The company, which is on its farewell tour of the States, brings three quieter, relatively contemplative pieces, and one barn-burner.
Director William Forsythe's aesthetic, as evidenced by these dances,
suggests a mixture of contact improvisation and martial arts, performed
at breakneck speeds suggestive of Doug Varone.
It's tempting to read
The Room As It Was (2002), for four women on pointe and four men,
as a series of overlapping stories all taking place over time
in the same motel room—trysts, arguments, fights.
There are some exquisitely awkward contortions, feet locked behind
knees, ankles crossed.
A particularly fine passage features Jone San Martin and facing her partner: there is a series of slaps, quick grandes arabesques,
repositionings of the arms, culminating in the evening's first lift, a deft morsel of tenderness.
The Room is scored, except at the very end, to the dancers'
own grunts, sighs, smacks, and intakes of breath, and composer
Thom Willems keeps his music in the background for the next two pieces
as well, so far into the background that it becomes an
ambient murmur.
Duo (1996), danced by Jill Johnson and Natalie Thomas,
is the most allusive to classical forms.
A couple of times, each woman holds one arm out in traditional port de bras, while the other dangles at her side.
At another point, the two take poses on the floor that would not be wrong for the corps in a ballet by Petipa.
But everything else is 21st-century. The women, wearing transparent tops, are lit by fluorescent lights from a FOH grid that spills the light into the first few rows
of the audience. As company member Dana Caspersen notes in the program,
they pull time into an intricate, naked pattern in front of the curtain, close to the eyes of the audience.
They make percussive kicks down into the specially-laid floor;
the reason for the floor becomes clear at the end of the evening.

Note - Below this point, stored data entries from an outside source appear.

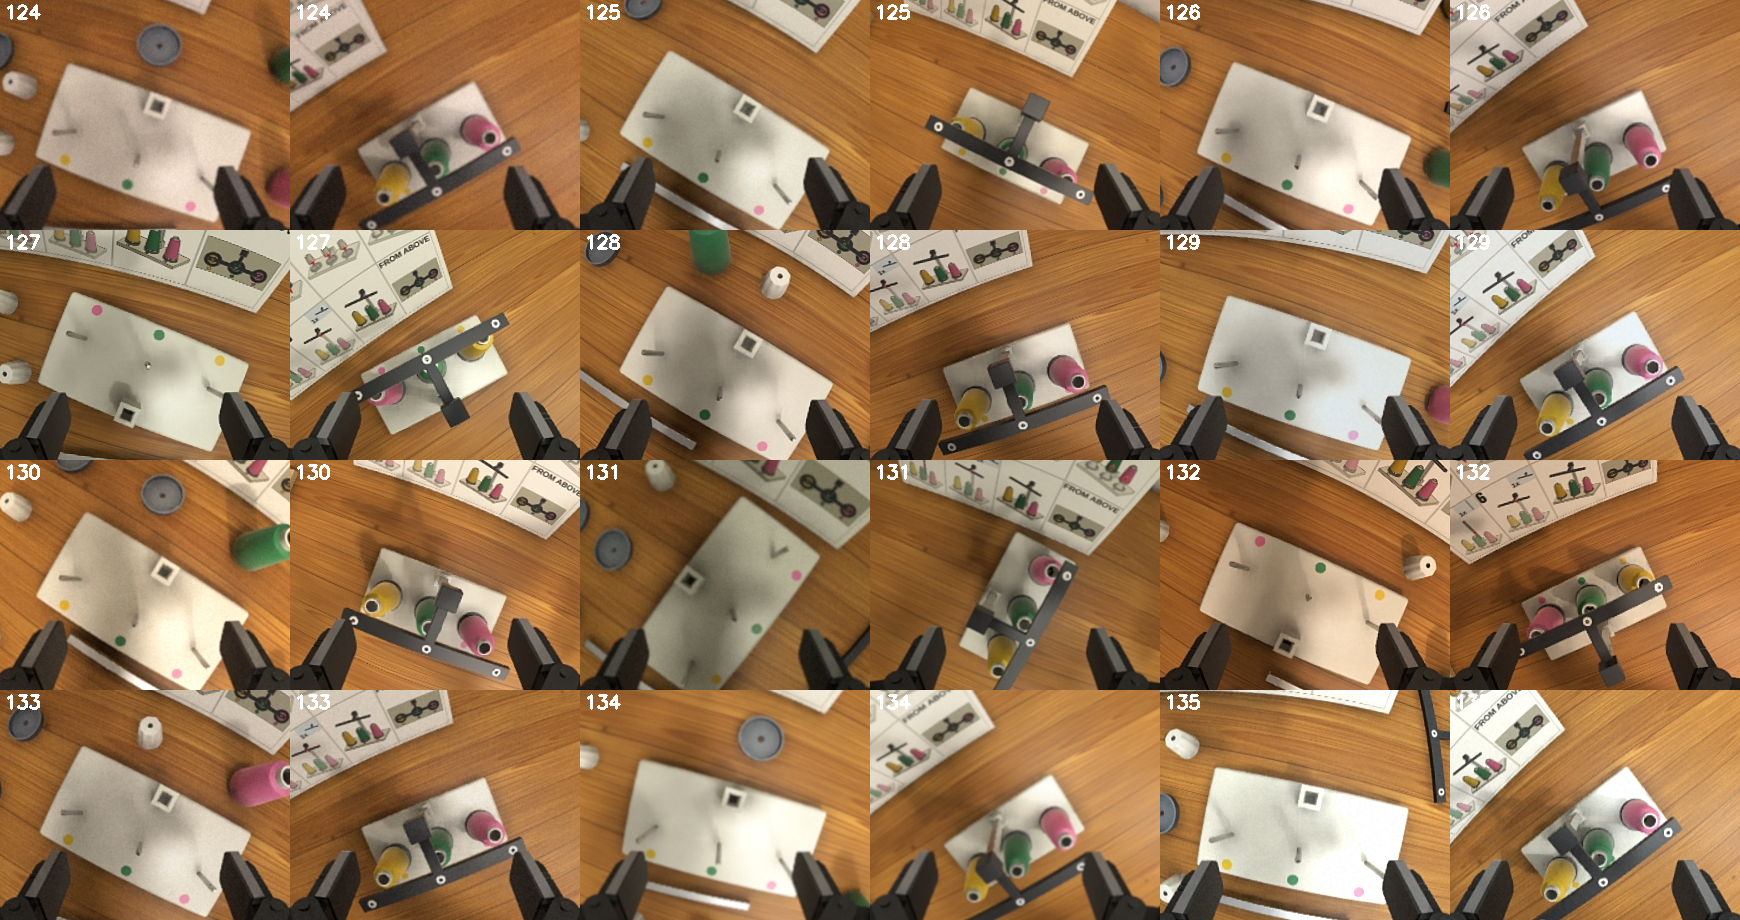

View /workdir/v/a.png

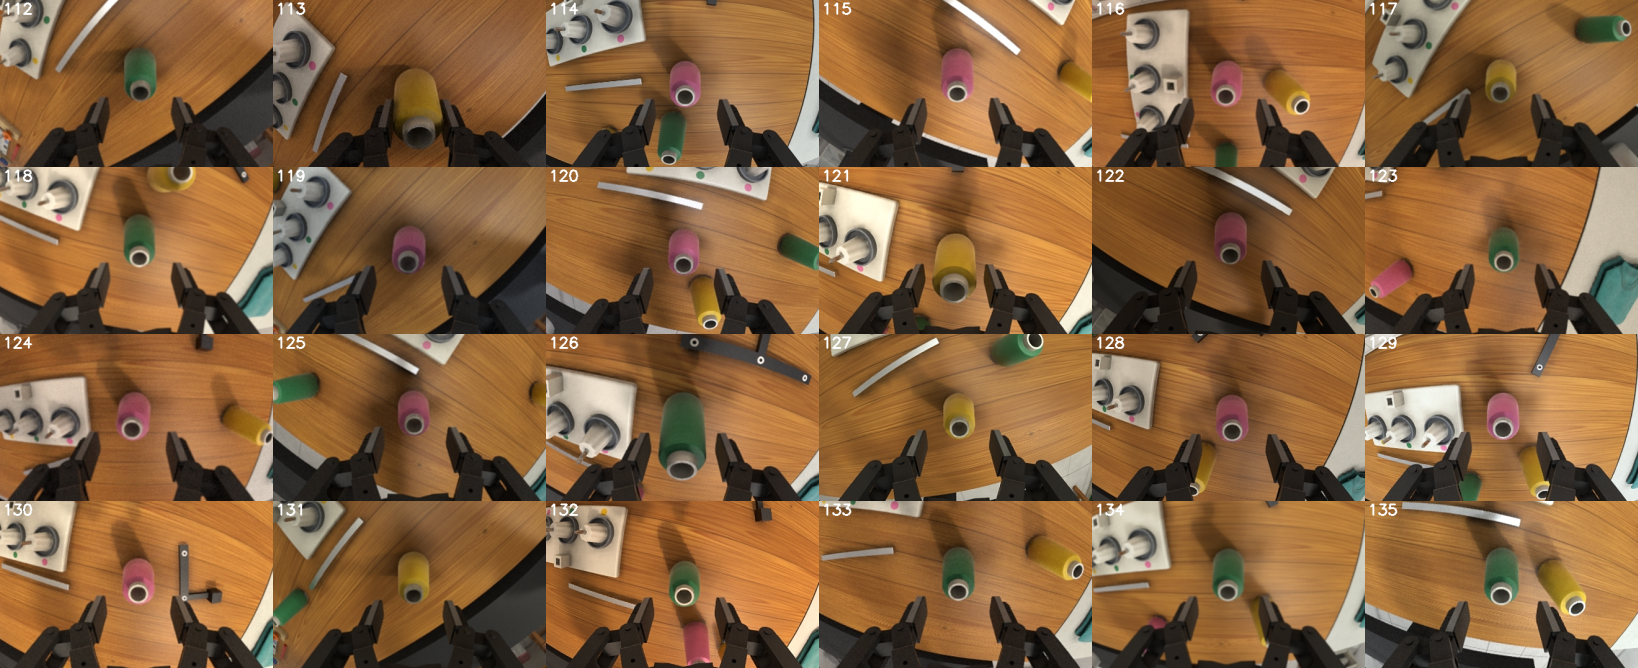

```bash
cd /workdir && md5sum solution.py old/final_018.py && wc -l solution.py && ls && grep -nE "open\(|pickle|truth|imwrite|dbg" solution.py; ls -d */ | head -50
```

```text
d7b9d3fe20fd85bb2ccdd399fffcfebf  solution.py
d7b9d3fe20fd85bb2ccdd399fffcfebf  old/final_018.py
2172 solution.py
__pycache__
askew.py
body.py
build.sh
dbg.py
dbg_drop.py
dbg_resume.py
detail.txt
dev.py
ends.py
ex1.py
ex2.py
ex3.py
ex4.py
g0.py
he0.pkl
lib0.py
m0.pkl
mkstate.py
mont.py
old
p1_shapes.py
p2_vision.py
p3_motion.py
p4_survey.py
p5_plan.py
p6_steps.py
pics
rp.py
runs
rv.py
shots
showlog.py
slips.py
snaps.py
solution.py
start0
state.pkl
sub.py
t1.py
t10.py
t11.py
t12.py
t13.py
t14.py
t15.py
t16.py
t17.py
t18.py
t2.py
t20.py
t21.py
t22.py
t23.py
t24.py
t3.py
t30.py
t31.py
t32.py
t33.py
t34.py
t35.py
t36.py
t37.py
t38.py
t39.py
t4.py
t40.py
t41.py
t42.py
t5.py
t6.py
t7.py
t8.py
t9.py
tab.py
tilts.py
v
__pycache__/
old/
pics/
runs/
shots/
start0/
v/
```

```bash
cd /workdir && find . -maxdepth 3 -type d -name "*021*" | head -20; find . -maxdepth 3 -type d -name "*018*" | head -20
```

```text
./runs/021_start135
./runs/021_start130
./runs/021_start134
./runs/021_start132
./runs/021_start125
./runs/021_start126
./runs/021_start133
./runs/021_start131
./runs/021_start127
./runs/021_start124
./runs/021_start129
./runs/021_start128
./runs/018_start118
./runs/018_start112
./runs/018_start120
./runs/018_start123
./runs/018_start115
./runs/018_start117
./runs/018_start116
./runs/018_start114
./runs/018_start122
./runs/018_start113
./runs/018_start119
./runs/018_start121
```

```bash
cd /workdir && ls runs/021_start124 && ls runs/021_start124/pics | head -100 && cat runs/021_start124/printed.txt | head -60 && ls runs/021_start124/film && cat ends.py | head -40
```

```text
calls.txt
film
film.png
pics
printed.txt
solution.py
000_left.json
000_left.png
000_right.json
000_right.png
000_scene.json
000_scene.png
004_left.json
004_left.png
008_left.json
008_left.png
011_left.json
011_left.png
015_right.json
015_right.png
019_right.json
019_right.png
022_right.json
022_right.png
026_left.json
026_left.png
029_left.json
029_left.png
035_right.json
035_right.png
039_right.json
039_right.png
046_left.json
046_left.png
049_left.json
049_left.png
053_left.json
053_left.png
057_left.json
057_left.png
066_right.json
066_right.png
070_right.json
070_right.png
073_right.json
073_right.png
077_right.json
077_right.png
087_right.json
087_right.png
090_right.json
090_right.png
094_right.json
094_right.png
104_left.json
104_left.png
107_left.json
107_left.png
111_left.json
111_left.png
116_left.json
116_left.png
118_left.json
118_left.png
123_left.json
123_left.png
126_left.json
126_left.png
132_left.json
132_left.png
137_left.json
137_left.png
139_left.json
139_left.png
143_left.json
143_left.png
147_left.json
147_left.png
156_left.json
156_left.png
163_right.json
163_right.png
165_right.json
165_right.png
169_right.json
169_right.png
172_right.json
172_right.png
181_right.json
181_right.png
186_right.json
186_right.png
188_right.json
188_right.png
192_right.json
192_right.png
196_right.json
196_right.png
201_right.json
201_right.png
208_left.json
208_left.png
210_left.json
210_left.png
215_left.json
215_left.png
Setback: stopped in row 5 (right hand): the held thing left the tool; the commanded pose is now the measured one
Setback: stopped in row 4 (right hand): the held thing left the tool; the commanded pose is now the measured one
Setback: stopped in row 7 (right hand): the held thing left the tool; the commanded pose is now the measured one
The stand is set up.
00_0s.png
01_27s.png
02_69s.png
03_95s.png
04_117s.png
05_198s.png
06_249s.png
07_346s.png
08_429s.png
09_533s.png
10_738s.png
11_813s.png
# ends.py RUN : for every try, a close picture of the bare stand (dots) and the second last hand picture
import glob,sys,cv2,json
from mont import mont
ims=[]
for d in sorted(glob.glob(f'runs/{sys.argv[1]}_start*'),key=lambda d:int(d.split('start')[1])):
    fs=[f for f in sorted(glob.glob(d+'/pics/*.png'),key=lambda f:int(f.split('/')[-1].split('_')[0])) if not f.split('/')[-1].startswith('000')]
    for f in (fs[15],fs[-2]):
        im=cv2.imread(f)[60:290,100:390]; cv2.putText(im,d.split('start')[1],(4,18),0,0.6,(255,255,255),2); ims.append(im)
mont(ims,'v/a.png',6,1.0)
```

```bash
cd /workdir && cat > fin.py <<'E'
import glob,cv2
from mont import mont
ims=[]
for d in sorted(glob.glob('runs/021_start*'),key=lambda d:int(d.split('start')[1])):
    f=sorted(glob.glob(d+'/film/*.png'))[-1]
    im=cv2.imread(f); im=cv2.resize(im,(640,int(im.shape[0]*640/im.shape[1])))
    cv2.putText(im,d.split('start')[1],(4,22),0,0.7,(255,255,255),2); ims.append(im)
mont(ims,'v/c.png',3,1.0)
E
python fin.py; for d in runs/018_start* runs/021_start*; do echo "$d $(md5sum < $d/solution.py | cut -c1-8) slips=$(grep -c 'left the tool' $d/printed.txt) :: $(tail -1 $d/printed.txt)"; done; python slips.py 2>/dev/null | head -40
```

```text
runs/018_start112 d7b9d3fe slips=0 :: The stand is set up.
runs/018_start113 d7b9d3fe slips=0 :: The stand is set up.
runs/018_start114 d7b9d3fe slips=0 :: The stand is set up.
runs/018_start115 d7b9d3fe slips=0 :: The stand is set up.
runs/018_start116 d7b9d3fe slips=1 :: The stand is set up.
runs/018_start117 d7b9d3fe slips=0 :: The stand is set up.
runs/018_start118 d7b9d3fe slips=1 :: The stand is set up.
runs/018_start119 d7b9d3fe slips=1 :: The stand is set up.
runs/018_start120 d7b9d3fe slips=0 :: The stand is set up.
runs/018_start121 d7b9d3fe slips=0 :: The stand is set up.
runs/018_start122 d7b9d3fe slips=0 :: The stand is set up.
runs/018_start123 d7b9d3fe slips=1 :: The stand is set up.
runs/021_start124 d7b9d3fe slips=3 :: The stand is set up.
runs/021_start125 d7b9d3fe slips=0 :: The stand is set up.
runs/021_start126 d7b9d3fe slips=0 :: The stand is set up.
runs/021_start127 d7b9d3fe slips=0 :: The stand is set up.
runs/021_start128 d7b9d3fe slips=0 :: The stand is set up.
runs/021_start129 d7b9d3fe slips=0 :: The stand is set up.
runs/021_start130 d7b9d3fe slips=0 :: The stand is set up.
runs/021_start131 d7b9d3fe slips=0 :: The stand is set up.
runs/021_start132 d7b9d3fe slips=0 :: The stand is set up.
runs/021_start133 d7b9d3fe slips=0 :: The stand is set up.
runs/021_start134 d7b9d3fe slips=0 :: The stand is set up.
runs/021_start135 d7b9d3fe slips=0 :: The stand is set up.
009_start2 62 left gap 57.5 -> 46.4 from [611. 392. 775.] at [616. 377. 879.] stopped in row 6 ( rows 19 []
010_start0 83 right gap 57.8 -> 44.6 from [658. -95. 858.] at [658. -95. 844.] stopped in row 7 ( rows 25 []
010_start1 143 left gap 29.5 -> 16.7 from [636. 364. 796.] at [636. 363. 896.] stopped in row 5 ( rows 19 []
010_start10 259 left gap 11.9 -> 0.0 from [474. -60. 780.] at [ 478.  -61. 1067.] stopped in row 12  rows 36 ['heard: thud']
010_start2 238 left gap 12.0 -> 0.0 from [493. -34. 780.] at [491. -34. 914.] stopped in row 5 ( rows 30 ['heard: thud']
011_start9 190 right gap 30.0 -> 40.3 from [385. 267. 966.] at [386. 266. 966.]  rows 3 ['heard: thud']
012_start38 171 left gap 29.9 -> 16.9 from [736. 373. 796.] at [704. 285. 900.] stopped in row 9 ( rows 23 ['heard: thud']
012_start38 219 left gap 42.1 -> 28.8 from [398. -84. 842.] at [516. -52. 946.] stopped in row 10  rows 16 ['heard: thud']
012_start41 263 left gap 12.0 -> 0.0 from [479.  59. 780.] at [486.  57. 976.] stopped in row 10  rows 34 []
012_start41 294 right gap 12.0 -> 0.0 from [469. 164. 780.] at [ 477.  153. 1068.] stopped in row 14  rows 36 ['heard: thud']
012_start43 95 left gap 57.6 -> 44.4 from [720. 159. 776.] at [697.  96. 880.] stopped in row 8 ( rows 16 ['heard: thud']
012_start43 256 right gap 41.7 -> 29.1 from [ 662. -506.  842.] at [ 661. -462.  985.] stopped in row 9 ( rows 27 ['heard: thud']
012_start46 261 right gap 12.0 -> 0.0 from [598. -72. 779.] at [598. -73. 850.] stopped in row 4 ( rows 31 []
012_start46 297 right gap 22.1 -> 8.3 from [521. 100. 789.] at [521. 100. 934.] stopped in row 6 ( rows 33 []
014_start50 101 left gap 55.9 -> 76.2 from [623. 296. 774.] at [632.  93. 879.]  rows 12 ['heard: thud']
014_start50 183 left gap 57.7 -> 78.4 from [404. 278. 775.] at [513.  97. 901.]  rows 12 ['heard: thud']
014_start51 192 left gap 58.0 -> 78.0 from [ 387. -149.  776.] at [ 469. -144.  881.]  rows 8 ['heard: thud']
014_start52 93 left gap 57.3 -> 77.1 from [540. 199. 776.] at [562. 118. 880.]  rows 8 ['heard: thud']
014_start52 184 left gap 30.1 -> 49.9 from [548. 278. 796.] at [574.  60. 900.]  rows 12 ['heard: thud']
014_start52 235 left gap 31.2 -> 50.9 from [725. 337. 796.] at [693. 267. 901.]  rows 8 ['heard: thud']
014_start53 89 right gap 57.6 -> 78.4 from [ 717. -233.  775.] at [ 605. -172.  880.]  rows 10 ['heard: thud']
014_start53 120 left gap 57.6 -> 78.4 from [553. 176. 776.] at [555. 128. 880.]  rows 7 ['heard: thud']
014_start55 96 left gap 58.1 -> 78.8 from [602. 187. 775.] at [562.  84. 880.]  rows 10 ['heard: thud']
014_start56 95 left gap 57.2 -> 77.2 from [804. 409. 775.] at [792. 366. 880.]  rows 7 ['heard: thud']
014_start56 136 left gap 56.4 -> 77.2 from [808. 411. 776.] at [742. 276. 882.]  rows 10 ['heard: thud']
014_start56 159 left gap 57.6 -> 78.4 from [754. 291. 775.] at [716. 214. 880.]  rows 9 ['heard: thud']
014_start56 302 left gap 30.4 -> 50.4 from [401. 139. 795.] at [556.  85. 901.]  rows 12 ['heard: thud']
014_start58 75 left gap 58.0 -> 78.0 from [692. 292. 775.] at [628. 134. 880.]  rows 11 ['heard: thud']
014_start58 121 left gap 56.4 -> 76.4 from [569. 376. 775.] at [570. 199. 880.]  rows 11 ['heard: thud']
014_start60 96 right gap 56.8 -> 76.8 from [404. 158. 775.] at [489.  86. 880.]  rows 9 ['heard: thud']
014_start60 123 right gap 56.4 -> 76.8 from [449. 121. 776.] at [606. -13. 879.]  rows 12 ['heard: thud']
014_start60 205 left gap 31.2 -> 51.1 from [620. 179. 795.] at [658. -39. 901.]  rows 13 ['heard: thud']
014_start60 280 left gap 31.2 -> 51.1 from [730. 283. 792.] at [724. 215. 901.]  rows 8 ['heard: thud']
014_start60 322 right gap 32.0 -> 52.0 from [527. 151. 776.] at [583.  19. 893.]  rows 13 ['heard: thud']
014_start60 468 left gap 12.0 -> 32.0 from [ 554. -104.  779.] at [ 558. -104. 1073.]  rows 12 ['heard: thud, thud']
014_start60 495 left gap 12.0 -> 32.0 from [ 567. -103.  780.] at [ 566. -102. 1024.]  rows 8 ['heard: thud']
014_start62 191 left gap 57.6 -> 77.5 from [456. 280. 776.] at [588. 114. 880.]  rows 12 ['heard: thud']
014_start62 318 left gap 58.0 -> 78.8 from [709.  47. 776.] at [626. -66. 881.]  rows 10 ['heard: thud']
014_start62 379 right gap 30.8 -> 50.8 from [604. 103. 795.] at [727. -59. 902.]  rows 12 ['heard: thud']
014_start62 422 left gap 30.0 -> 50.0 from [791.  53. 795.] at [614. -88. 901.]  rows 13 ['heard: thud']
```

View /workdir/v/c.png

Almost all of their movements are twinned or mirrored, except when
Forsythe breaks the symmetry.
While the women in Duo rarely make contact,
(N.N.N.N.) (2002) is a ruck, a collegiate wrestling match for four men.
It's a bunch of guys in crowded bar, and a fight could break out
at any moment.
There's a gesture that's prominent in this piece: two dancers facing
each other and one lays his hand on the crown of the other's head.
Which sets up the sensory onslaught that is One Flat Thing, reproduced (2000).
From the back wall of the theater, fourteen dancers sprint onstage, dragging twenty aluminum banquet tables.
What follows is a third of an hour of barely controlled chaos, as the company uses the tables
- as barres, either singly or in pairs,
- as platforms to be danced or balanced on,
- as shelters to crouch beneath or to crawl under,
- as—what?—banisters to slide down, perhaps,
with a multiplicity of partners.
This is a dangerous business, and at times the cast deliberately
tips up a table or knocks it off its mark, setting themselves
the obstacle of getting the table back into position
and continuing the dance.
Willems' explosive score isn't quite the punishing music that he created for In the Middle, Somewhat Elevated, but it's loud
enough.
With the movable tables,
it's almost as if Forsythe has found a way to introduce a fourth spatial dimension into dance.
And the overlapping passages make you wonder whether he hasn't found
a key to time as well.
You watch, and you tell yourself that this much activity just isn't physically possible, and yet there it is.
I heard a lobby comment, "It's too much in one piece." Well, in the words of my one-time sister-in-law, chastised at the age of five or seven for piling too much food on her plate, "I like too much."